Cokie & Steven V. Roberts: Maps vs. markets
The crisis in Ukraine highlights two truths about international politics: Some things have not changed since the end of the Cold War. And some things have changed a lot.
What remains is the map. Ukraine still sits on Russia's western border; the name "Ukraine" means "borderland" in Slavic, and the area was once known as "Little Russia." With the rapid expansion of NATO eastward, Ukraine is one of only two countries (Belarus is the other) that provide a buffer between Russia and Western allies like Poland and Hungary.
That gives Russia's czar-like leader, Vladimir Putin, large and legitimate interests in who rules that country. As Charles King, a Russian expert at Georgetown, wrote in the New York Times, "Some things are not wrong just because Russians happen to believe them."
But geography is not as important as it once was. In a world of global markets operating in cyberspace, capital flows across boundaries as easily as water. Russia is far more connected to international commerce than it was before the Berlin Wall collapsed and that makes Moscow -- and Putin -- more vulnerable to economic pressures.
"What we see here are distinctly 19th- and 20th-century decisions made by President Putin to address problems," one administration official told the Times. "What he needs to understand is that in terms of his economy, he lives in the 21st-century world, an interdependent world."
All true. Yet geography has not yielded completely to globalization. One in five Ukranians speaks Russian and identifies strongly with Moscow. Putin's argument that he was sending in troops to protect them was a fraud; there was no evidence that any ethnic Russians were in danger. But they remain a key factor in the geopolitical balance.
So does the historic ambition of Slavic people in northern Europe to control warm-water, all-season ports. The Russian Black Sea fleet, based in Ukraine's Crimean region, has a direct route to the Mediterranean via the Bosphorus, the strait that runs through Turkey.
We lived in that region for almost four years. We watched countless Russian vessels sail through that passage, and the scene leaves an indelible lesson: Russia would do almost anything to protect its naval power. That's why Putin's troops occupy the Crimean peninsula.
The Russian leader is learning, however, that soldiers cannot control markets. Traders back in Moscow did some marching of their own -- away from assets and investments that could be jeopardized by the turmoil Putin triggered.
Russia's currency, the ruble, plunged to all-time lows against the dollar and the euro, forcing Moscow to raise interest rates dramatically and pour cash into currency markets to counteract the selloff.

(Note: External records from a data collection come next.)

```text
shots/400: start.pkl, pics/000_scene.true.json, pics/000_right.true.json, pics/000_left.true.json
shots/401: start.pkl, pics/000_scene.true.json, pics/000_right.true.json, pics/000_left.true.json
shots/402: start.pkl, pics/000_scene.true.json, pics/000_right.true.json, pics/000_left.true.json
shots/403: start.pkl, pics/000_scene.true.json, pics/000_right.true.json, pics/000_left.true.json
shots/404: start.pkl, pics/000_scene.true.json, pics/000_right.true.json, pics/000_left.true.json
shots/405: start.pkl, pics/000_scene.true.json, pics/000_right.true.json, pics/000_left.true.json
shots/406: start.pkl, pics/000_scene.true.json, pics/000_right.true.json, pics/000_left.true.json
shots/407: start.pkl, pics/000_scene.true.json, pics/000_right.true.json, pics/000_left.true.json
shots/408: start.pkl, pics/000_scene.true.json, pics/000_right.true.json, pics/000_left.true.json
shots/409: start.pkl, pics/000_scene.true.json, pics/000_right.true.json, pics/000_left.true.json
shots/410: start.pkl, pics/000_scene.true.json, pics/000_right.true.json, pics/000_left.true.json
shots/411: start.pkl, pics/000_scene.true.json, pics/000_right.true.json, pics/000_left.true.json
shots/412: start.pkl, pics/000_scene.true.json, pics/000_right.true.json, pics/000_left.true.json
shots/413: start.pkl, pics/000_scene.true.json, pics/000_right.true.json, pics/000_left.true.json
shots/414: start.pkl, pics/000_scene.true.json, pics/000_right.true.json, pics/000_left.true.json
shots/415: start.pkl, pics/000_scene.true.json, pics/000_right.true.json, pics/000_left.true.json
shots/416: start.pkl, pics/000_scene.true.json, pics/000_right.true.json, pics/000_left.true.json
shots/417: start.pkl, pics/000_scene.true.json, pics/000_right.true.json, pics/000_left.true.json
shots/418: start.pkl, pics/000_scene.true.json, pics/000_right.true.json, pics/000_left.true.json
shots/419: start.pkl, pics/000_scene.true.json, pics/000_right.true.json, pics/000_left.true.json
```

The Moscow stock market fell sharply, and Reuters reports that the leading losers "were the many companies, from banks to retailers, with heavy sales exposure to Russia and Ukraine." The markets bounced back a bit after their initial panic, but the point had been made.
Andrei Kuznetsov, a Russian banking strategist, told the news agency that about 70 percent of the stock shares traded in Moscow are controlled by foreigners. And close to half of those foreigners are American.
"The Russian market has always been dependent on foreign investors," he noted, and they have many other places to put their money. In fact, currency exchange shops in Moscow were so swamped by skittish investors wanting to trade rubles for dollars that they ran out of greenbacks.
In delivering a forceful warning on NBC's "Meet the Press," Secretary of State John Kerry pinpointed Moscow's economic exposure: "Russia has major investment and trade needs and desires. I think there's a unified view by all of the foreign ministers I talked with yesterday ... that they're simply going to isolate Russia, that they're not going to engage with Russia in a normal, business-as-usual manner, that Russia is inviting opprobrium on the international stage."
Trade works both ways, of course. Europe gets about one-third of its natural gas from Russia and some countries, especially Germany, are reluctant to turn the screws too tightly. But the markets are under no such constraints.
"Putin may be finding that his actions have costs," wrote Jason Karaian on the economic website Quartz. "Not the costs that world leaders threaten to impose in vague communiques, but the pain that results from thousands of nameless, faceless transactions in stock, bond and currency markets as investors flee the uncertainty and instability sown by Moscow's own unpredictable intentions in Ukraine."
Maps matter. So do markets. The tension between them will help determine Ukraine's future.